Both DAC and LINC00599 Inhibit groups were able to significantly reduce the proliferation of HL60 and CCRF-CEM cells, increase apoptosis, upregulate the expression of Bad, cleaved caspase-3, and miR-135a-5p, downregulate the expression of Bcl-2, and elevate ROS levels in cells, with these effects being more pronounced after combined treatment with DAC and LINC00599 Inhibit. In comparison to mimic NC, the miR-135a-5p mimic group significantly decreased the relative fluorescence activity ratio of LINC00599 3'-UTR wild-type CCRF-CEM cells. The LINC00599 Inhibit and miR-135a-5p mimic groups exhibited substantially reduced proliferation of HL60 and CCRF-CEM cells, increased apoptosis, upregulated Bad, cleaved caspase-3, and miR-135a-5p expression, along with downregulated Bcl-2 and LINC00599 expression and increased ROS levels in cells; these effects were more pronounced after LINC00599 Inhibit was combined with miR-135a-5p mimics. In vivo experiments revealed that both DAC and LINC00599 Inhibit were able to considerably reduce the long diameter, short meridian, volume, and mass of tumors, increase miR-135a-5p expression, and decrease LINC00599 and ki-67 expression in tumor tissues of nude mice. This effect was more pronounced when the DAC and LINC00599 Inhibit were used in combination.
DAC regulates the expression of miR-135a-5p by regulating the expression of LINC00599, which in turn affects cell proliferation, apoptosis, and tumor proliferation. Our findings provide a theoretical basis for improving the clinical outcome of AML.
急性髓系白血病(AML)是一种异质性恶性肿瘤,其长期生存率较低。本研究旨在探讨地西他滨(DAC)治疗对 AML 细胞增殖和凋亡的影响,以及 LINC00599 的表达及其对 miR-135a-5p 的影响。
用不同浓度的 DAC 处理人早幼粒细胞白血病细胞(HL-60)和人急性淋巴细胞白血病(CCRF-CEM)细胞。用细胞计数试剂盒 8 检测各组细胞的增殖情况。用流式细胞术检测各组细胞的凋亡和活性氧(ROS)水平。采用逆转录聚合酶链反应(RT-PCR)检测 LINC00599 的表达。用 Western blot 分析凋亡相关蛋白的表达。通过构建 miR-135a-5p 模拟物、miR-135a-5p 抑制剂、野生型 LINC00599 3'UTR 和突变型 LINC00599 3'UTR 验证 miR-135a-5p 与 LINC00599 之间的调控关系。用免疫荧光法检测裸鼠肿瘤组织中的 Ki-67 表达。

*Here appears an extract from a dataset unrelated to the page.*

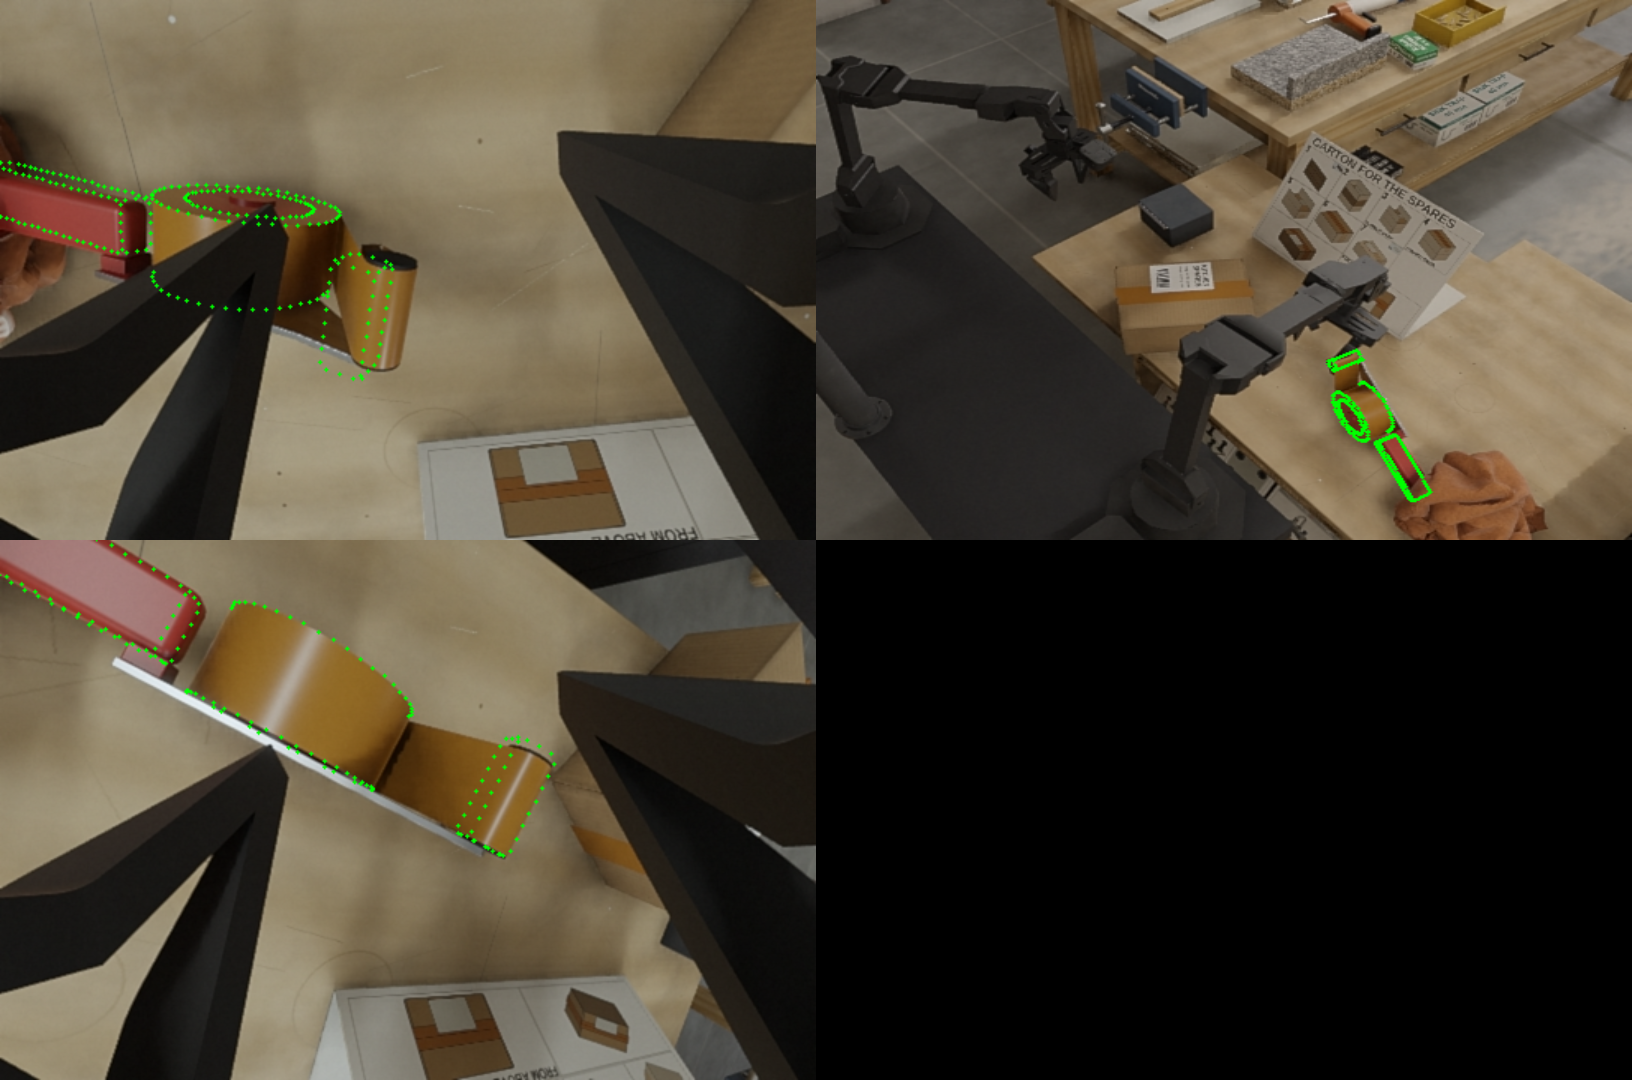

DAC 和 LINC00599 抑制组均能显著降低 HL60 和 CCRF-CEM 细胞的增殖,增加细胞凋亡,上调 Bad、cleaved caspase-3 和 miR-135a-5p 的表达,下调 Bcl-2 和 LINC00599 的表达,升高细胞内 ROS 水平,联合应用 DAC 和 LINC00599 抑制后,这些作用更为明显。与 mimic NC 相比,miR-135a-5p 模拟物组显著降低了 CCRF-CEM 细胞野生型 LINC00599 3'UTR 的相对荧光活性比值。LINC00599 抑制和 miR-135a-5p 模拟物组均能显著降低 HL60 和 CCRF-CEM 细胞的增殖,增加细胞凋亡,上调 Bad、cleaved caspase-3 和 miR-135a-5p 的表达,下调 Bcl-2 和 LINC00599 的表达,升高细胞内 ROS 水平;联合应用 LINC00599 抑制和 miR-135a-5p 模拟物后,这些作用更为明显。体内实验结果表明,DAC 和 LINC00599 抑制均能显著降低裸鼠肿瘤的长径、短径、体积和质量,增加 miR-135a-5p 的表达,降低肿瘤组织中 LINC00599 和 Ki-67 的表达。当 DAC 和 LINC00599 抑制联合应用时,这种效果更为明显。
DAC 通过调节 LINC00599 的表达来调节 miR-135a-5p 的表达,进而影响细胞增殖、凋亡和肿瘤增殖。我们的研究结果为改善 AML 的临床疗效提供了理论依据。